The tension was palpable in Sayles Hall yesterday as coal divestment advocates Bill McKibben P’16 and Christian Parenti locked horns with former Duke Energy CEO James Rogers in a Janus Forum event held just weeks before the Corporation is due to vote on coal divestment.
McKibben, founder of 350.org, a site that advocates divestment from fossil fuels, called the need to divest “morally urgent,” adding that fossil fuel companies “want the old world to hang on longer … far longer than science tells us it can.”
The coal industry “devastates human health and the environment” and is a “huge contributor to climate change,” according to a statement on student group Brown Divest Coal’s website.

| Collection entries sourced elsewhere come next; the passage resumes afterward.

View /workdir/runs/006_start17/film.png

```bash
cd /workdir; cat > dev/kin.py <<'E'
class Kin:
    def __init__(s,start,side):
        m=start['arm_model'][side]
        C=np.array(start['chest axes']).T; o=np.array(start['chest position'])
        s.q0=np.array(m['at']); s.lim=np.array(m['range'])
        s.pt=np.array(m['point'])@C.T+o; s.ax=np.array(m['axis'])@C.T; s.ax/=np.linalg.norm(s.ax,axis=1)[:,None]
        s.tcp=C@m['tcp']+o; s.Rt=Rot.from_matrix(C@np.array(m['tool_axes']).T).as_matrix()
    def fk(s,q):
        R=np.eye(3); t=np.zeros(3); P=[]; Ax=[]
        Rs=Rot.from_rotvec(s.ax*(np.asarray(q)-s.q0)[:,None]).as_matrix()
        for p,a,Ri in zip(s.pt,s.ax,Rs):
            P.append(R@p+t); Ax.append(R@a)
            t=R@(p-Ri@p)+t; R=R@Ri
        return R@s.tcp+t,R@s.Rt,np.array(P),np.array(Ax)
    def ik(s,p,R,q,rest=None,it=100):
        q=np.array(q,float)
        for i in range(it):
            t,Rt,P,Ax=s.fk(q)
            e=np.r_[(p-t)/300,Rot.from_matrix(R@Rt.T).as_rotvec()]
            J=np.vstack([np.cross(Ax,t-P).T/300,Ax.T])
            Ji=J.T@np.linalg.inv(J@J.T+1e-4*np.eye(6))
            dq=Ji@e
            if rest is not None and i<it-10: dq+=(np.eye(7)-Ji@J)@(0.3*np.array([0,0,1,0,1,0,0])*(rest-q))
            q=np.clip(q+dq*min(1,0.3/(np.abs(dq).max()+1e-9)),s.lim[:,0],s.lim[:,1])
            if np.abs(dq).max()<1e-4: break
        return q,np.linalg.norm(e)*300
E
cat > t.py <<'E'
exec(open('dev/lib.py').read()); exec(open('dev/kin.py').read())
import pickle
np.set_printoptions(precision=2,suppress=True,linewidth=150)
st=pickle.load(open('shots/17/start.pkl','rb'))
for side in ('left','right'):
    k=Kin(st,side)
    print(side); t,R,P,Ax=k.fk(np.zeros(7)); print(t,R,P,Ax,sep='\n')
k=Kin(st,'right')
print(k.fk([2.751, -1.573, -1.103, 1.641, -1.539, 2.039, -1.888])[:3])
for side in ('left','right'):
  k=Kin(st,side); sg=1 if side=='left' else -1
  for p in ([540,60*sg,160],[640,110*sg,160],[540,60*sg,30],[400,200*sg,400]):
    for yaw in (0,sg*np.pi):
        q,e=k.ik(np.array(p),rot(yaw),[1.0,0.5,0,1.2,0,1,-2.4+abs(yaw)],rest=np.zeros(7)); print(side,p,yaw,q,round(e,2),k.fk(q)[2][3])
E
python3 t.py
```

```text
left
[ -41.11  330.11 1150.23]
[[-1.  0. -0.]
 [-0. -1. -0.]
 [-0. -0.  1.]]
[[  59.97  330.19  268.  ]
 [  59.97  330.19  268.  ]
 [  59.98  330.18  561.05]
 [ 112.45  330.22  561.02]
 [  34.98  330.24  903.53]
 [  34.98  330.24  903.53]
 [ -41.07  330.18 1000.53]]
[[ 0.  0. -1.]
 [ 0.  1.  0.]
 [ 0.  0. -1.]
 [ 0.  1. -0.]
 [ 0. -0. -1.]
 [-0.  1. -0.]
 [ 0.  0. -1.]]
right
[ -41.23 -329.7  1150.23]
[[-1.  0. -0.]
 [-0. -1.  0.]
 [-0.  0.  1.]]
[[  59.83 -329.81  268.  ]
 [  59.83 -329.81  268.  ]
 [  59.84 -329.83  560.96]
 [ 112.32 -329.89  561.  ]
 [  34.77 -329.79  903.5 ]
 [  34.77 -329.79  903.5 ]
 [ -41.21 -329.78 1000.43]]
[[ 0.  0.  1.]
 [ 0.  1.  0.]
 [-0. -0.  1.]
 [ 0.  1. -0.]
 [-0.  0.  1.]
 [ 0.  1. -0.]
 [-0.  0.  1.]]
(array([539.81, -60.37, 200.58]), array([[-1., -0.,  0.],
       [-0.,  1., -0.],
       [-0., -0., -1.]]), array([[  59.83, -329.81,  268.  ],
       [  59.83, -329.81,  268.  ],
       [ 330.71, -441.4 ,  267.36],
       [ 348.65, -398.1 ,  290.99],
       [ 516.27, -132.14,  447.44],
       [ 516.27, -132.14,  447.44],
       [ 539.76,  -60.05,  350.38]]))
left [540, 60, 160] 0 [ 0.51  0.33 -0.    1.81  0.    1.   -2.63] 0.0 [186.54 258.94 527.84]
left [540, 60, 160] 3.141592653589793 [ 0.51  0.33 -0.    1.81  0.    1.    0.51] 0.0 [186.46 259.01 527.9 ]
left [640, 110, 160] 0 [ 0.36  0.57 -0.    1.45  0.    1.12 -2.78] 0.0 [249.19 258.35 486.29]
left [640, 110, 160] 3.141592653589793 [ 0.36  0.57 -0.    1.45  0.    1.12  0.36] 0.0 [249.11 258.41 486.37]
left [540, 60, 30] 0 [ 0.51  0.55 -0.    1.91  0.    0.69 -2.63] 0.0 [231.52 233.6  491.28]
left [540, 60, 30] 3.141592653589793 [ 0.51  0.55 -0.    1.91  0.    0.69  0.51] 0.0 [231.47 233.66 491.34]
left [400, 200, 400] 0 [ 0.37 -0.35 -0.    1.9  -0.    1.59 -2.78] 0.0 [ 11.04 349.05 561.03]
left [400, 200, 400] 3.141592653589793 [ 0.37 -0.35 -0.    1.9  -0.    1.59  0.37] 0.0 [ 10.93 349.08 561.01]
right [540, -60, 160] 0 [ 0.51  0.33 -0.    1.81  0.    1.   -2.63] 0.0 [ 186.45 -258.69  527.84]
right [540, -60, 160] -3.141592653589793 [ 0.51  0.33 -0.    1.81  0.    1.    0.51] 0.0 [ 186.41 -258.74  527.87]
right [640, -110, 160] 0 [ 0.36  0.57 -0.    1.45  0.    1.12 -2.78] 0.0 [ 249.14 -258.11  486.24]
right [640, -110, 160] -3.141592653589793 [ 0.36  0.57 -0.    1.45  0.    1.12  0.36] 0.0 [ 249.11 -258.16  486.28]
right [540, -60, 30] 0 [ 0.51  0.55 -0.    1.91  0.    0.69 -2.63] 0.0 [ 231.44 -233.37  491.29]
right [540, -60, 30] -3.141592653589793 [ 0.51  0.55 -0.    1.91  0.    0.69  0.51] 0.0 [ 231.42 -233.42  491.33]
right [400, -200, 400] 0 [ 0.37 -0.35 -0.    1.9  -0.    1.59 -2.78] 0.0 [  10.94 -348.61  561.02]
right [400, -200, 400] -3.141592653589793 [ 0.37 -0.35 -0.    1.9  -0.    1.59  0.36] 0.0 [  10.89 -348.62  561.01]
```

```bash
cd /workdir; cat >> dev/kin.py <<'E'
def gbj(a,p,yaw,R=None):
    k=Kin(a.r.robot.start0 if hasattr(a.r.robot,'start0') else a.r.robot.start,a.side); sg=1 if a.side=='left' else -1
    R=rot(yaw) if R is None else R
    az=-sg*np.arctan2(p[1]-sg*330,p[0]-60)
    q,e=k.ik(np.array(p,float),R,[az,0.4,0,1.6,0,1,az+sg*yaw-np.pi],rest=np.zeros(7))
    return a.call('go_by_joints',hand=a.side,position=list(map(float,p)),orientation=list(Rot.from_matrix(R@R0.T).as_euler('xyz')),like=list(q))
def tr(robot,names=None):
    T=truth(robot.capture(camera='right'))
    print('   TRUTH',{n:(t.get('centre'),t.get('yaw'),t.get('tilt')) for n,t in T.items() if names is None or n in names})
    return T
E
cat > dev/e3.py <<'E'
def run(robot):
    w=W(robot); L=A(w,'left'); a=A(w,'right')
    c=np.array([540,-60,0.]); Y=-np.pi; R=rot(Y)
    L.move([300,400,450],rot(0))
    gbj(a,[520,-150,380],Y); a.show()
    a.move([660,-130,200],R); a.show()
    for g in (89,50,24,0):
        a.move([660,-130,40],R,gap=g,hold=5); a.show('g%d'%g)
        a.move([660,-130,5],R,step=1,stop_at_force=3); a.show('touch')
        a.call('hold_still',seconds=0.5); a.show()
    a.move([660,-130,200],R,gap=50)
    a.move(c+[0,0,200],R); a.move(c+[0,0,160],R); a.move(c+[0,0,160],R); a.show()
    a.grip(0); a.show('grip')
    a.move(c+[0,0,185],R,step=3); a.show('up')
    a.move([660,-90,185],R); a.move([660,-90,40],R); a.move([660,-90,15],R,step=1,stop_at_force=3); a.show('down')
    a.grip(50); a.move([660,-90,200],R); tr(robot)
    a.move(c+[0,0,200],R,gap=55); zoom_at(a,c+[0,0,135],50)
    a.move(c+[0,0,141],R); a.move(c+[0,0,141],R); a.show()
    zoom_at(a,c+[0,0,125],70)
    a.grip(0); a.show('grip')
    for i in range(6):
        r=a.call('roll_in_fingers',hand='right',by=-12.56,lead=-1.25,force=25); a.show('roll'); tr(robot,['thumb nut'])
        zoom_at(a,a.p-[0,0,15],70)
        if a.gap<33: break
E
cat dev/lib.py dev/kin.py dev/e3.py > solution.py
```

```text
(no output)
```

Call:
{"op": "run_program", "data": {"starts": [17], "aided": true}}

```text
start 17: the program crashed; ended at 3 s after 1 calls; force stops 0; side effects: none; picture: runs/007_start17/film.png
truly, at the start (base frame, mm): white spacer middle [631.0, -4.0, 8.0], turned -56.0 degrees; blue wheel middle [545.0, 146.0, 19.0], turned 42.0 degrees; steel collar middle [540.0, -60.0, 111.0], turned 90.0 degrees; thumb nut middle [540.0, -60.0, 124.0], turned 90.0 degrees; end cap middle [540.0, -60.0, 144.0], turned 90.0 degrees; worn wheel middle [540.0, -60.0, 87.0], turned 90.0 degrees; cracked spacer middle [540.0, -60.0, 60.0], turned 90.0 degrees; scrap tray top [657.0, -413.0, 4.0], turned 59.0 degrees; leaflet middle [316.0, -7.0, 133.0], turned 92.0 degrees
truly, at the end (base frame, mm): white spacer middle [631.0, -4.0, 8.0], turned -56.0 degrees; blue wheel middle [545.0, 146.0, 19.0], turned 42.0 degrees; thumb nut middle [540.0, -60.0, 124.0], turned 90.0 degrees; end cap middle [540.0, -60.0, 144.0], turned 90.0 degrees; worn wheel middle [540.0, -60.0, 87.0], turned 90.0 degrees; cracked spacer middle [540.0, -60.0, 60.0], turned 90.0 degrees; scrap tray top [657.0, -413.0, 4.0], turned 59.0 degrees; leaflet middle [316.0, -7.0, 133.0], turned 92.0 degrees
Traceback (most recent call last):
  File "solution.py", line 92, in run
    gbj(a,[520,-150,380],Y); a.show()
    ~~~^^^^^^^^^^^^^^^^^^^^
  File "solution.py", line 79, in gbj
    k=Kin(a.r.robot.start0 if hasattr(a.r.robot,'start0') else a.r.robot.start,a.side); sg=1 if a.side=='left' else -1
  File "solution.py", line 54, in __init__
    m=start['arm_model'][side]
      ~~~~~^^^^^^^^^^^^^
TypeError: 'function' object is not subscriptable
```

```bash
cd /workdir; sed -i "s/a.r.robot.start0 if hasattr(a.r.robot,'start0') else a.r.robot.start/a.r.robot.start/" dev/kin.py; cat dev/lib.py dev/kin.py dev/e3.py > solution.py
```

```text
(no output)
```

Rogers argued for a long-term approach to refining the coal business, explaining that his company “is making the transition” to cleaner energy but that it “can’t do this overnight.” He likened the development of environmentally friendly energy sources to the construction of the Notre Dame Cathedral — though it took generations of workers to build the cathedral and many of those who worked on it died before its completion, he said, the workers “had vision, they had faith and they believed.” He urged listeners to believe that technological innovation will ultimately provide the solution to environmental problems regarding the coal industry.
But McKibben and Parenti said there is no time left to wait for innovation. “In four decades,” McKibben said, “the cathedral is going to be under water.”
Parenti, a professor of sustainable development at the School for International Training Graduate Institute, contextualized the economic significance of institutions like Brown divesting. Coal divestment “does not hurt the bottom line of the fossil fuel industry,” he said, but “if institutions started consuming clean energy, it would create economies of scale for the clean energy sector.”
McKibben conceded that financially bankrupting coal companies like Duke Energy through divestment would be impossible but said “the goal is to politically bankrupt them.”
The conversation was not confined to coal divestment. McKibben pointed out that fossil fuel divestment is an uphill battle because “the entire budget of 350.org … is less than half of what Duke paid Mr. Rogers to be its CEO last year.”
Rogers said he felt “insulted” and “attacked” by some of the other speakers’ comments and had “never heard so many half-truths said so fast.”
Janus Fellows Director Alex Friedland ’15 commenced the event by addressing concerns over the format of the debate, which featured three speakers instead of two on either side of the issue, as is traditional at Janus Forum events. He assured the audience that “the speakers represent three distinct viewpoints” and urged against a tendency to “dichotomize issues.”
The forum “wanted people on either sides of the issue so (it) could get multiple sides of the debate,” said Haakim Nainar ’14, executive director of the Janus Forum. The primary objective was to inform students about a topic Nainar feels “we should definitely know more about.”
After the debate, Friendland said “it was still balanced” but added that he “would have encouraged more focus on the topic of divestment.”